Wednesday, 1 May 2013

Recipe: Gingerbread biscuits

Gingerbread biscuits, as baked by EJ
This is actually an updated version of my gingerbread biscuit recipe from last year, this biscuit is slightly sweeter, has more of a crunch and will hold it's shape and even an imprinted design perfectly. I used a Rycraft terracotta cookie stamp with a celtic knot pattern to emboss these biscuits before baking. Cookie stamps (or cookie molds) are a much bigger phenomenon in the US - and can be quite tricky to come by in the UK (particularly the more traditional designs). I bought mine from a seller on Etsy, but there seems to be a good selection available here for UK delivery.
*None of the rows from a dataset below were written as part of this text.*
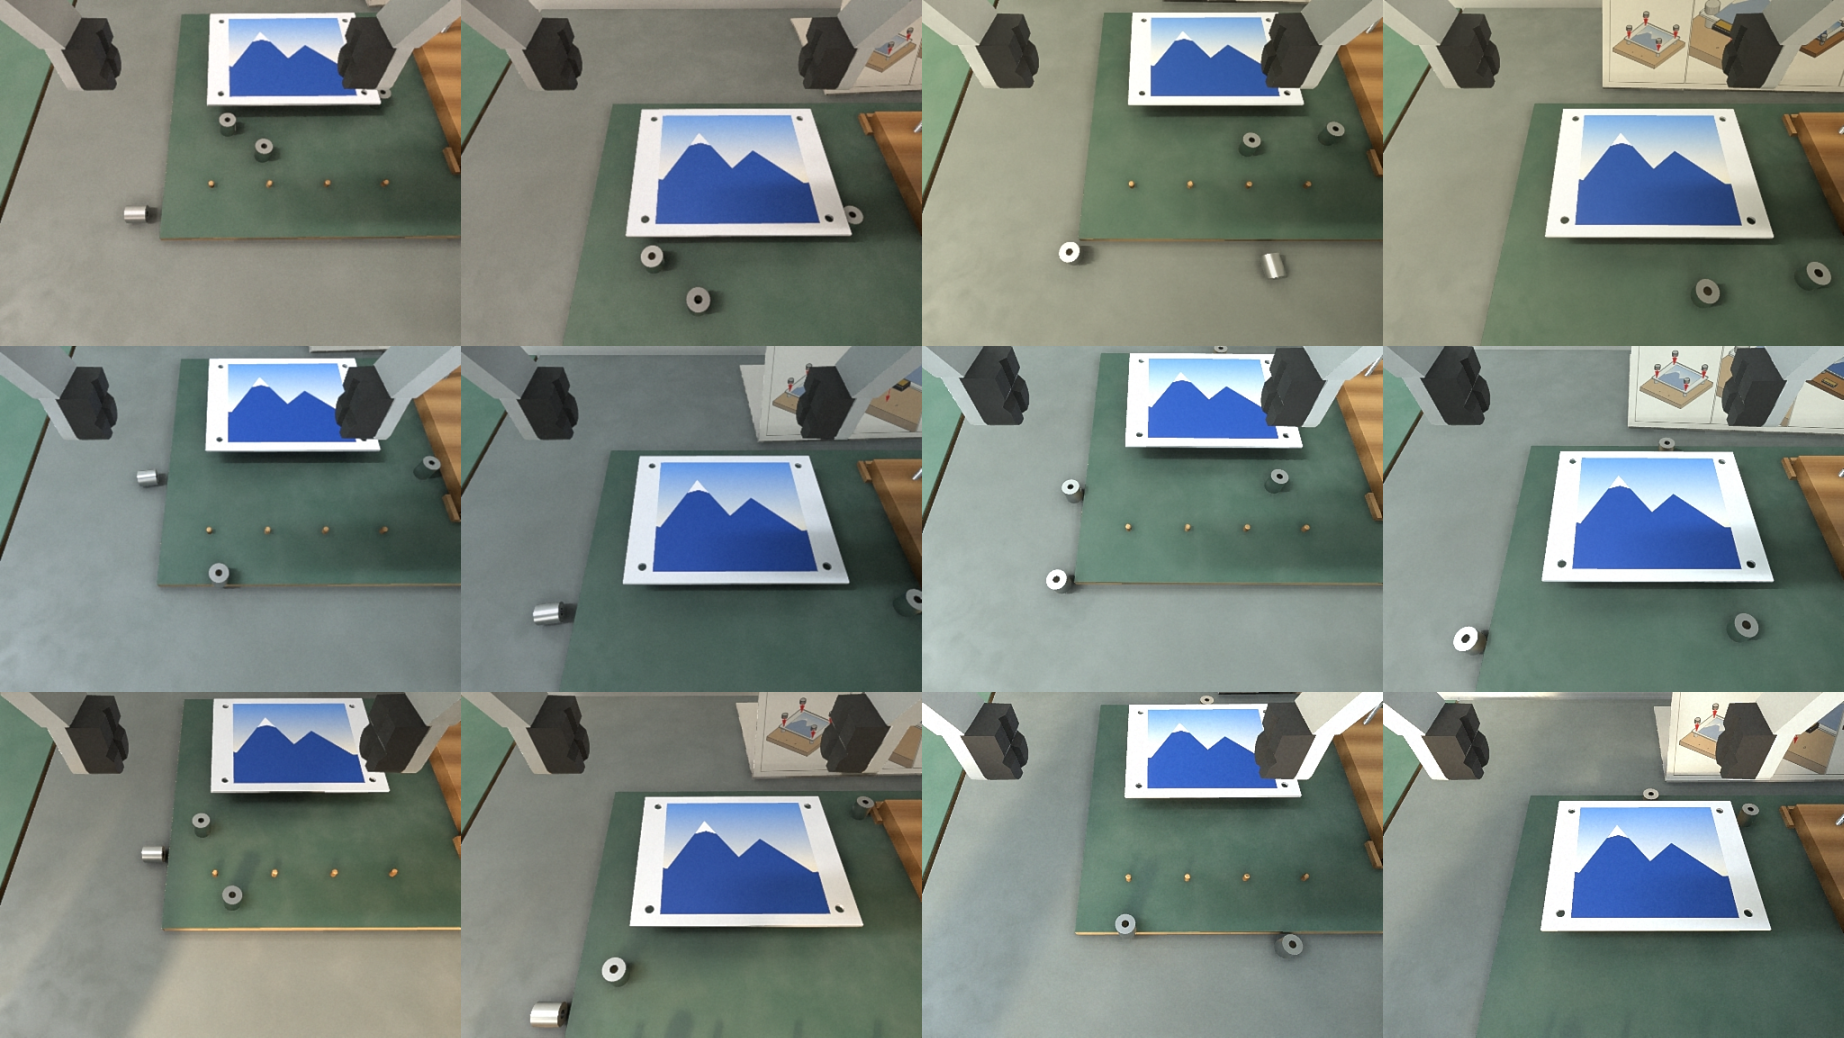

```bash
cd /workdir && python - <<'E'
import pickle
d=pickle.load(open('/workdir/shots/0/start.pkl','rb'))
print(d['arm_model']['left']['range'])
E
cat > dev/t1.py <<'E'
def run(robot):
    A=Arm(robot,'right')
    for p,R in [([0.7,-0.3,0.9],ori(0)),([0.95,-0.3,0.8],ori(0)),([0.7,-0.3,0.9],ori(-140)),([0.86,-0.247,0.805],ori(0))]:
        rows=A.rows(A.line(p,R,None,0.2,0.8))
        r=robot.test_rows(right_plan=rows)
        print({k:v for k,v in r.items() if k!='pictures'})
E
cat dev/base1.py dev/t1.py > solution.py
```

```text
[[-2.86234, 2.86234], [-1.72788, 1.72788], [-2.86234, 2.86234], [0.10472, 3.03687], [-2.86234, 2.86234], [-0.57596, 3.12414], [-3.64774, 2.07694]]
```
These gingerbread biscuits are beautifully spiced with a good crunch, they are perfect dunkers - as they keep their shape well. Stored in a sealed container, these biscuits will stay fresh for 4-6 weeks.

This recipe makes approximately 45 biscuits

350g plain flour
100g butter
2tsp ground ginger
2tsp ground cinnamon
100g caster sugar
3 medium egg yolks
3tbs golden syrup

Directions:

Pre-heat the oven to 190C (fan), line and lightly oil three baking trays.

Rub the butter into the flour, cinnamon and ginger to create a breadcrumb-like texture. Stir in the caster sugar, add the egg yolks and golden syrup and mix into a firm dough.

Lightly flour a clean work surface and roll the dough out to a thickness of approximately 4-5mm. Use a 5cm round cutter to cut out the biscuits and arrange them, evenly spaced, on the baking trays. 

Emboss each biscuit with the cookie stamp, then transfer the baking trays to the fridge to chill for 10-15 minutes.


Embossed cookies, ready to bake
Bake for 10-12 minutes, or until golden brown on top. Transfer to a wire rack to cool completely.